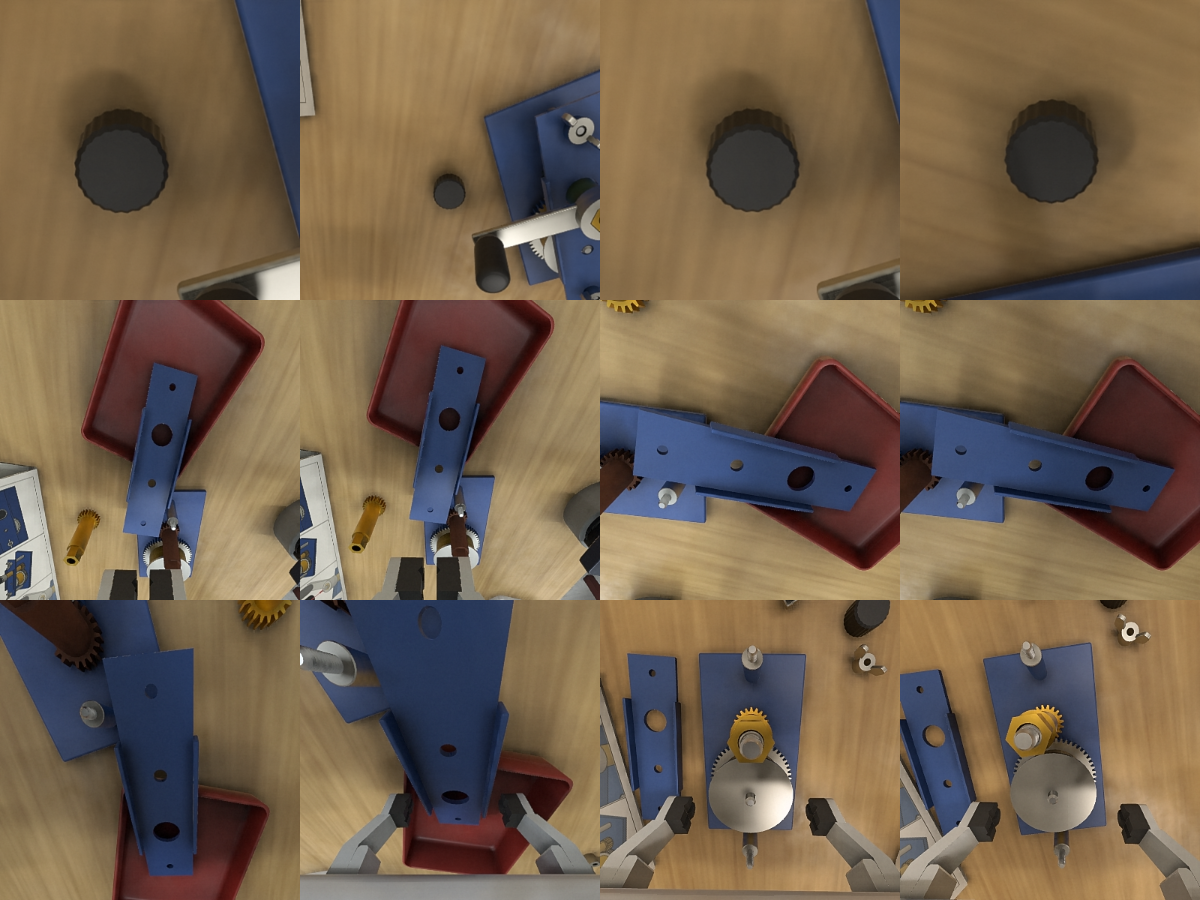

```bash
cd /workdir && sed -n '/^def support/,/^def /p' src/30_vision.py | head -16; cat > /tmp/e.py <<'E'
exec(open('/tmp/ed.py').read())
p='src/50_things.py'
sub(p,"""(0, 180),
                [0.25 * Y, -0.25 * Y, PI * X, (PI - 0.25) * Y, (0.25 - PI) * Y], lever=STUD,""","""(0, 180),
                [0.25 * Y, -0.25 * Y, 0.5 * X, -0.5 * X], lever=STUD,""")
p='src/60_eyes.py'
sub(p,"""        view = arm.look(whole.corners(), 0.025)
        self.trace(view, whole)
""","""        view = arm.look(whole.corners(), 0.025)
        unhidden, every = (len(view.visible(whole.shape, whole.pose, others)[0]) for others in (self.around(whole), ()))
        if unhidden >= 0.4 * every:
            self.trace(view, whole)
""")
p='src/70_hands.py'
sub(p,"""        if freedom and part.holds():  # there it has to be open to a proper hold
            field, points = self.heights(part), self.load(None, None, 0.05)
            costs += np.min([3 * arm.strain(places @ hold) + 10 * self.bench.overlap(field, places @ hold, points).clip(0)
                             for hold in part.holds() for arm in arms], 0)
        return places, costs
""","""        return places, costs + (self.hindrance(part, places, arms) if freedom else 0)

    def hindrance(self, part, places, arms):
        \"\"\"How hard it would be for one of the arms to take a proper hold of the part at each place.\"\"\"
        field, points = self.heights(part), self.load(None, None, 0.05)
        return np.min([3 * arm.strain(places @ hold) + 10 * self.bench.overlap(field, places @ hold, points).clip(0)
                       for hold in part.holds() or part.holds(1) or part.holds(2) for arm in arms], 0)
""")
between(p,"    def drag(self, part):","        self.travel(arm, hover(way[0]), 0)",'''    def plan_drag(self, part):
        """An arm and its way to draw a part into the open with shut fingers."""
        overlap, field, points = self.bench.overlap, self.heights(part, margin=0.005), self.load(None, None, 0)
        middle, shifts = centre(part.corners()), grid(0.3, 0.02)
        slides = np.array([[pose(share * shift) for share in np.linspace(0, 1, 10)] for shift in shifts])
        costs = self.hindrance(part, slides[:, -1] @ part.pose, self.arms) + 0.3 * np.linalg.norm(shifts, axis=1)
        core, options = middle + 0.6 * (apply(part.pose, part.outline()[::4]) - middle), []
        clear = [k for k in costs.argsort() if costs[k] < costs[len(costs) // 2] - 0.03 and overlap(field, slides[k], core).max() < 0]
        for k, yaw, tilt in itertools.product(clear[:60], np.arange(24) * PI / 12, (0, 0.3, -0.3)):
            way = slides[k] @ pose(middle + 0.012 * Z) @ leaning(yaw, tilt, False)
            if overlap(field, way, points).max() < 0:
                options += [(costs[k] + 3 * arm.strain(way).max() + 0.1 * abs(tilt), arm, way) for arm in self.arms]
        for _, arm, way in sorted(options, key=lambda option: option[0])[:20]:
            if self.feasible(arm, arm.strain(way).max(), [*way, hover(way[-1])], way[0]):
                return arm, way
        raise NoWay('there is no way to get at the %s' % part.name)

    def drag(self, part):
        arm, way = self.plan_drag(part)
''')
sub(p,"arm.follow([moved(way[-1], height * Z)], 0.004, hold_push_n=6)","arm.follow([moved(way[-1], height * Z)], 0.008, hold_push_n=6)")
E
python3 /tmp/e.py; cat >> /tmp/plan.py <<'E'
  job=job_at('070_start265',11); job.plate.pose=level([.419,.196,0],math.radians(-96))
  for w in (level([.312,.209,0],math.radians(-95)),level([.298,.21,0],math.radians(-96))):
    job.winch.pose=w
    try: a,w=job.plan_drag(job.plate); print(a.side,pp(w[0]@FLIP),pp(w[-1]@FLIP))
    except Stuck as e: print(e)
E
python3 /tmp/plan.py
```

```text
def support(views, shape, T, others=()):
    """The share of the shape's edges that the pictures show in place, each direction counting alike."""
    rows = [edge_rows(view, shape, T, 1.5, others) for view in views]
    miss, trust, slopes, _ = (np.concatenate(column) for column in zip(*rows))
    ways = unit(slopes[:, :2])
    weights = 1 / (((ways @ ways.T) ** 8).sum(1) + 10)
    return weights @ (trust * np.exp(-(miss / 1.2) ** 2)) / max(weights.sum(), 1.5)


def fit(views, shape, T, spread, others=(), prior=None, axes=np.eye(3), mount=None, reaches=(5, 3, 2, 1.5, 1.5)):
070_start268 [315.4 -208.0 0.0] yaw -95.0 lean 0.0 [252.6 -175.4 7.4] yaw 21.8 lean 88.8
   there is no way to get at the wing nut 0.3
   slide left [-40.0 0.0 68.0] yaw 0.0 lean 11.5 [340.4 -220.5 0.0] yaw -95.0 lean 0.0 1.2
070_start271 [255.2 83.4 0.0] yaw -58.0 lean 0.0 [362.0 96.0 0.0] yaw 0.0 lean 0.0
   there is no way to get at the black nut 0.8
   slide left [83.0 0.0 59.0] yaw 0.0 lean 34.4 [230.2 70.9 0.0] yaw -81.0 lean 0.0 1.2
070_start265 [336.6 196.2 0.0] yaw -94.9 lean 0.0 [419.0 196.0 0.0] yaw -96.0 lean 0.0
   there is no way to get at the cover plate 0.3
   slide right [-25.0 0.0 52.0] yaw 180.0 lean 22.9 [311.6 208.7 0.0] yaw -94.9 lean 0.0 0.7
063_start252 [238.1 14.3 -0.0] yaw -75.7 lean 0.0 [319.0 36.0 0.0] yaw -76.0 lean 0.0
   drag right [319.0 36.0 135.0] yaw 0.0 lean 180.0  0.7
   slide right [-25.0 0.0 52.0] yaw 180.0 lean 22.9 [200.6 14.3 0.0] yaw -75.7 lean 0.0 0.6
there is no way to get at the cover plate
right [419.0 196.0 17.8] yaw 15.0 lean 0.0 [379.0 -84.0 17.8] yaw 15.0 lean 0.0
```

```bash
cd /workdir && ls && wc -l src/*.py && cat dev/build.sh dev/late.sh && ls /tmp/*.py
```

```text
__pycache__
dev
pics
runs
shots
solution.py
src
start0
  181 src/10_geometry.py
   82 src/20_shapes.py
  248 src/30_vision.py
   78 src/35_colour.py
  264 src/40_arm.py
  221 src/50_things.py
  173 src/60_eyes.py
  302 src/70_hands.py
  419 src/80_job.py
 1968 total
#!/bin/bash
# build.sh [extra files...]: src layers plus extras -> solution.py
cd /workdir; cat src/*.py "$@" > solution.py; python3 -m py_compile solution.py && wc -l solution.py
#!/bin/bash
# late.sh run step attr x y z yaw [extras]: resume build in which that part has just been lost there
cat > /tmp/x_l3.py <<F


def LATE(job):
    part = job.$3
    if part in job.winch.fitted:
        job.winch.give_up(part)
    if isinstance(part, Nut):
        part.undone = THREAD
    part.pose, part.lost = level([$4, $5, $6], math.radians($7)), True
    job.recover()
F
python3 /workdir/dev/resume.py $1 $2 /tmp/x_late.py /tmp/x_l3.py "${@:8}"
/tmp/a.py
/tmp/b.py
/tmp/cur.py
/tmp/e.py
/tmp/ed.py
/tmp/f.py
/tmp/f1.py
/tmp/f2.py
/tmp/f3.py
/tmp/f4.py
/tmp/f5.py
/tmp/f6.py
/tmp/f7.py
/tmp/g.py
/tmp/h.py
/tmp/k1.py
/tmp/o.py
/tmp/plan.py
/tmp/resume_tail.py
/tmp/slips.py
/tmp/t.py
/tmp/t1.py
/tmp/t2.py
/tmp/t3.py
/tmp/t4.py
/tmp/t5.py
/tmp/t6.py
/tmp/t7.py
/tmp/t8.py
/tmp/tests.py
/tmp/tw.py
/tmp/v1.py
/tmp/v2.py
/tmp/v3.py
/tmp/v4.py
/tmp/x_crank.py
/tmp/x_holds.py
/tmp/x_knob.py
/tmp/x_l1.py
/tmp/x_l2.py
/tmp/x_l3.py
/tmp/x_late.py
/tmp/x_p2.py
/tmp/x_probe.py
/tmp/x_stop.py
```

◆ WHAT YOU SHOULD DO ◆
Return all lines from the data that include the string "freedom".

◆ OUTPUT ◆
sub(p,"""        if freedom and part.holds():  # there it has to be open to a proper hold
""","""        return places, costs + (self.hindrance(part, places, arms) if freedom else 0)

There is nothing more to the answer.